While it hasn't quite actually been made official yet by the Federal Reserve, I think its quite clear that they are now becoming more concerned about inflation than the economic recession. The recession, or downturn, whatever it actually ends up being, has been the main objective of their monetary policy movements in the past 9 months. It takes very little reading of the tea leaves to see why the Fed would be getting so concerned with inflation right now.ben%20bernanke.jpg

Crude oil has shot through $135 a barrel, and a $4 average price for unleaded gasoline in the United States is an absolute shoe-in. Every day we have a new economist or oil trader coming out with a new prediction of $150 oil, $200 oil, $300 oil. Oil certainly has the fundamentals on its side, but the recent trade has gotten very speculative, and it is getting out of control.

The problem is, it isn't just oil. Food prices are through the roof due to the jump in all the other commodity prices such as wheat and corn. A trip to the grocery store costs a lot more today than it did just a year ago.

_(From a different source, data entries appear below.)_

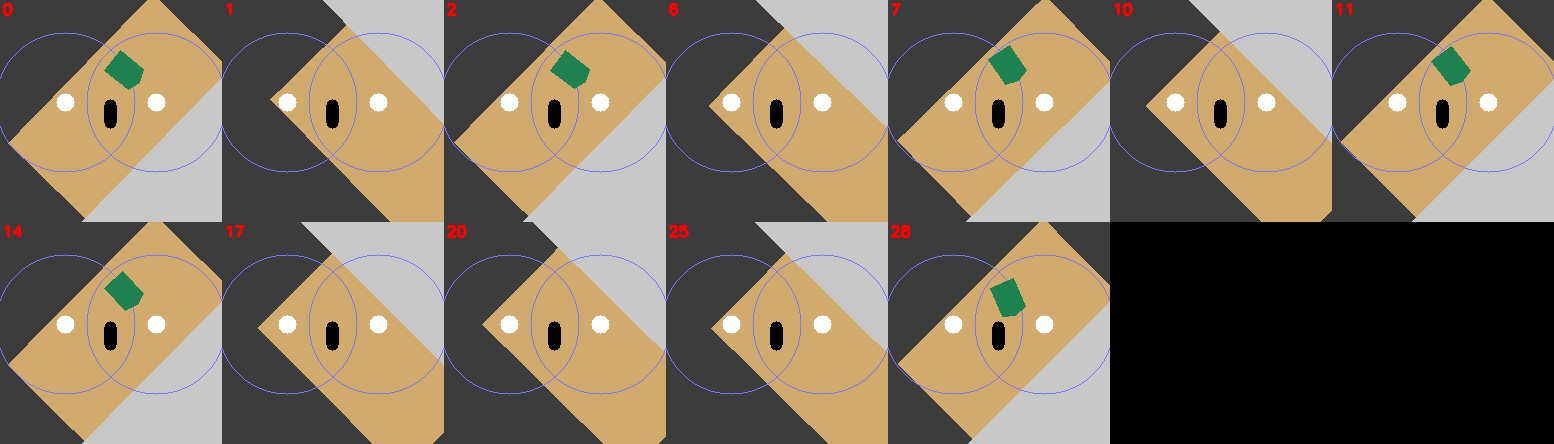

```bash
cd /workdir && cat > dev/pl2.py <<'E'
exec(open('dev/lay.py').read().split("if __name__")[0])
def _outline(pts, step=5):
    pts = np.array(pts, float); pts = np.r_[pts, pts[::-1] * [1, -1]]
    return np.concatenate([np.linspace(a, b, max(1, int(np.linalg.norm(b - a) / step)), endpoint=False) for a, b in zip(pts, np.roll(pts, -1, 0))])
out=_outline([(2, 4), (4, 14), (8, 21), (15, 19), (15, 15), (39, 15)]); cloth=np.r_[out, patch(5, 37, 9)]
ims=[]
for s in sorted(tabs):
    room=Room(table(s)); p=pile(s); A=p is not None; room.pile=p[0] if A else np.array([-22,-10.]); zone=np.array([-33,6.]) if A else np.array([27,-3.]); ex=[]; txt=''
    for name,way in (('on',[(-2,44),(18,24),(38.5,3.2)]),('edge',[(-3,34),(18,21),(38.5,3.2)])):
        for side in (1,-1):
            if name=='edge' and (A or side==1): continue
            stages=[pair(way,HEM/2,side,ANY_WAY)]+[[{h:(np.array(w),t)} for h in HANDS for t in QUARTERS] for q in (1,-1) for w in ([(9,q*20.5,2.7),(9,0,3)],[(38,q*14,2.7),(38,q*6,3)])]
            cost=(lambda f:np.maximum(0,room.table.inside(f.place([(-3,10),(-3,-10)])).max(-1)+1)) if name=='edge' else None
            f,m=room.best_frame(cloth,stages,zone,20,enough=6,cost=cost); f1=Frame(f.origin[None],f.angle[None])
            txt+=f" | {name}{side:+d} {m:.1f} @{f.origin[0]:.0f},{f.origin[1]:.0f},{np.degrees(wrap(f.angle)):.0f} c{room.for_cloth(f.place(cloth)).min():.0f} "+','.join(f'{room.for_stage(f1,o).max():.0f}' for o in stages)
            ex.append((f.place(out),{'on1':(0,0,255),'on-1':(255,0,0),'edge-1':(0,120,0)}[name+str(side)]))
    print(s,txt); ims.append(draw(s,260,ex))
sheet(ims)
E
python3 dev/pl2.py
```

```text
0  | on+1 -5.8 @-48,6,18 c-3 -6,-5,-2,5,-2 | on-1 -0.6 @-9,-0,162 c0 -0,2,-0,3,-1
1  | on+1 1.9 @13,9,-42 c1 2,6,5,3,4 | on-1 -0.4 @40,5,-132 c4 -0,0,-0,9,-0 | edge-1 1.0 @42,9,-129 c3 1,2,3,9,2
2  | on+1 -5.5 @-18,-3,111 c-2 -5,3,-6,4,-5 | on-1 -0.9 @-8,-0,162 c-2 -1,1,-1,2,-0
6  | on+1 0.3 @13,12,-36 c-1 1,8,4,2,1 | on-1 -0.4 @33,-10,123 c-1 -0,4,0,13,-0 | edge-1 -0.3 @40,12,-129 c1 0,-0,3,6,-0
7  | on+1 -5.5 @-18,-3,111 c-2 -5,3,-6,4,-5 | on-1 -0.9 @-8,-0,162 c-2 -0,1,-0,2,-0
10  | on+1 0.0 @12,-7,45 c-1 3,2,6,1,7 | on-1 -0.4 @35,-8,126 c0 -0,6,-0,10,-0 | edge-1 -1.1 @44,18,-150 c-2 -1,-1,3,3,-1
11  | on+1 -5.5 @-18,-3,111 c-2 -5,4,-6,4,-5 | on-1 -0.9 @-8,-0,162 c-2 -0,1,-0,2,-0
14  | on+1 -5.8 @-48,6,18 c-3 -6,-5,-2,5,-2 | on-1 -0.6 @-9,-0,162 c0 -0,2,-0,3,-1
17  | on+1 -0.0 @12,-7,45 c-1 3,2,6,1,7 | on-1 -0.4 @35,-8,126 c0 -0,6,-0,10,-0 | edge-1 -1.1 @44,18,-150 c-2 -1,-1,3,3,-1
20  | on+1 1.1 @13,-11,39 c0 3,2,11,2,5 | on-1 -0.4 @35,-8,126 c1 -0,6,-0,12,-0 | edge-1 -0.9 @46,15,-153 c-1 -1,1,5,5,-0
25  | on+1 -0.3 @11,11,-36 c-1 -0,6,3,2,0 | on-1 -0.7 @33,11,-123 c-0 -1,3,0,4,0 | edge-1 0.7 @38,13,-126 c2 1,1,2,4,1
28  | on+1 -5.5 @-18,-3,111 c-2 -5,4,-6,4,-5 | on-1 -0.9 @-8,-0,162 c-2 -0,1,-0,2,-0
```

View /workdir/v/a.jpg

The average American family is really starting to feel the pain.

While the economic numbers may continue to point to a weakening of the overall economy, I do believe the Fed is making a wise decision in turning its eyes on inflation. If they don't try to keep inflation under control, this has the potential to be a very large and very long-term problem for the economy. One could argue that there has never been real inflation pressure on the everyday consumer as much as there is today. The Fed has lowered interest rates significantly to help the credit crisis and the overall economic slump, but now it must turn its priority toward keeping prices in check. 


1 Comments/Trackbacks




The Fed's "concern" with inflation is an absolute joke. All the talking heads on TV seem to think that by the Fed putting "strong" language in their recent statements, that that means they are serious about combating inflation. Unfortunately, in the real world, language (strong or otherwise) does not bring down the price of oil, food, or any other commodity or help to undo eight plus years of easy credit. I am not saying that the Fed wasn't backed into a corner and forced to go down their current route. But as long as the Fed continues to dance to the tune of Wall Street and help out the banks, they really couldn't give a you know what about what the average American is going through. The disconnect between Wall Street and Main Street is about a country wide. The Fed could have taken a cue from the European Central Bank and focused on price stability all along (which, curious enough, is in their mandate) and let the excesses of the system work themselves out.